CHFAR - EDITORIAL

chfar
math
simple
snck1b19
taran_1407

#1

PROBLEM LINK:

Practice
Contest

Setter: Misha Chorniy
Tester: Hasan Jaddouh
Editorialist: Taranpreet Singh

DIFFICULTY:

Simple

PREREQUISITES:

Basic Math.

PROBLEM:

Given a sequence A of length N, by changing at most K elements, can we make A_1^2+A_2^2+A_3^2 \dots A_N^2 \leq A_1+A_2+A_3 \dots A_N?

SUPER QUICK EXPLANATION

  • Count number of A* > 1, say C. If C \leq K, we can achieve inequality, otherwise no.

EXPLANATION

First of all, It can be seen that for every integer X, X \leq X^2. So, we can prove that we can never achieve A_1^2+A_2^2+A_3^2 \dots A_N^2 < A_1+A_2+A_3 \dots A_N.

Only option is, to achieve A_1^2+A_2^2+A_3^2 \dots A_N^2 == A_1+A_2+A_3 \dots A_N.

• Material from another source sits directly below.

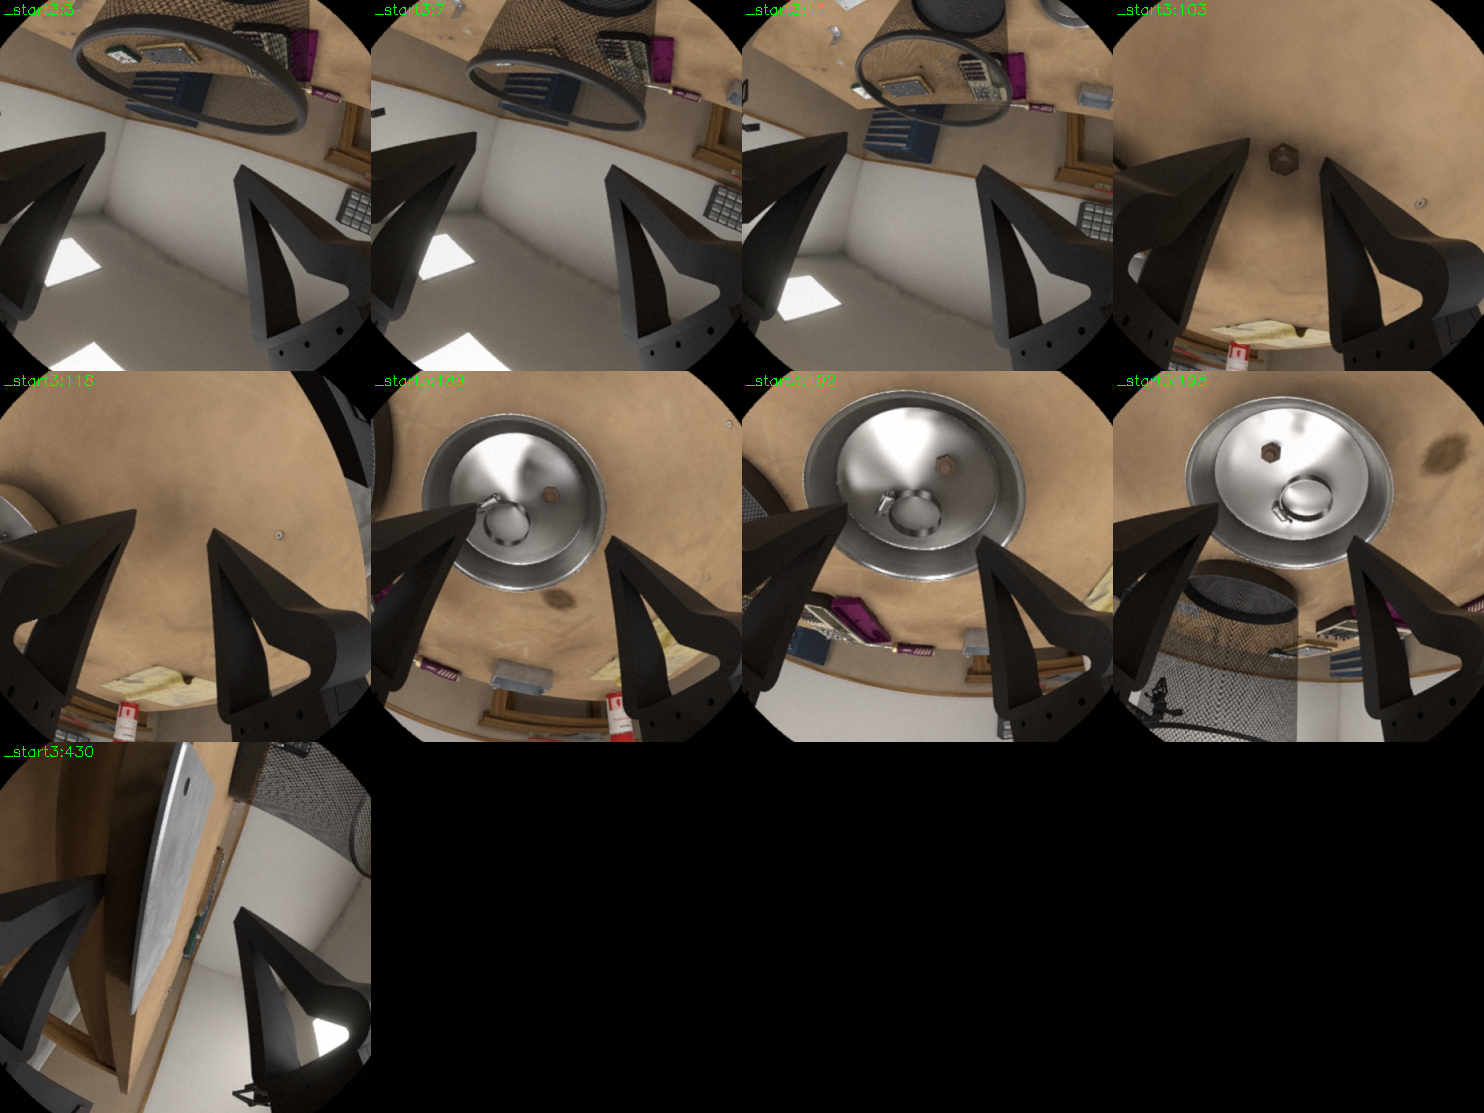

Now, Let’s find all integers, for which X^2 == X. We can find, that This holds for only X = 0 and X = 1. But we can assign only positive values to elements. Hence, to achieve this inequality, we need all elements to be 1.

Hence, just count the number of elements greater than 1 and if this count is \leq K, we can achieve this inequality, otherwise, we cannot achieve.

Challenge

Find any real value for which X^2 < X. Enjoy solving. :stuck_out_tongue:

Time Complexity

Time complexity is O(N) per test case.

AUTHOR’S AND TESTER’S SOLUTIONS:

Setter’s solution
Tester’s solution
Editorialist’s solution

Feel free to Share your approach, If it differs. Suggestions are always welcomed. :slight_smile:


#2

any real number lying between 0 and 1


#3

The Time Complexity is going to O(n)

According to the solution you are providing -

For all integers we have to check -
      ( x != 1 )

which will take O(n) time !
(if we check in linear fashion)

#4

Minimum value for k is 1 ,1 \leq K \leq N \leq 10^4

So if initially suppose all numbers are one,for eg. n=3 k=2 A=\{1,1,1\}
Now because minimum value of k is 1 not zero so in all cases we have to consider value of k=1

But non 1 number count is zero as all three numbers are 1 from example above.
so according to your solution result should be YES.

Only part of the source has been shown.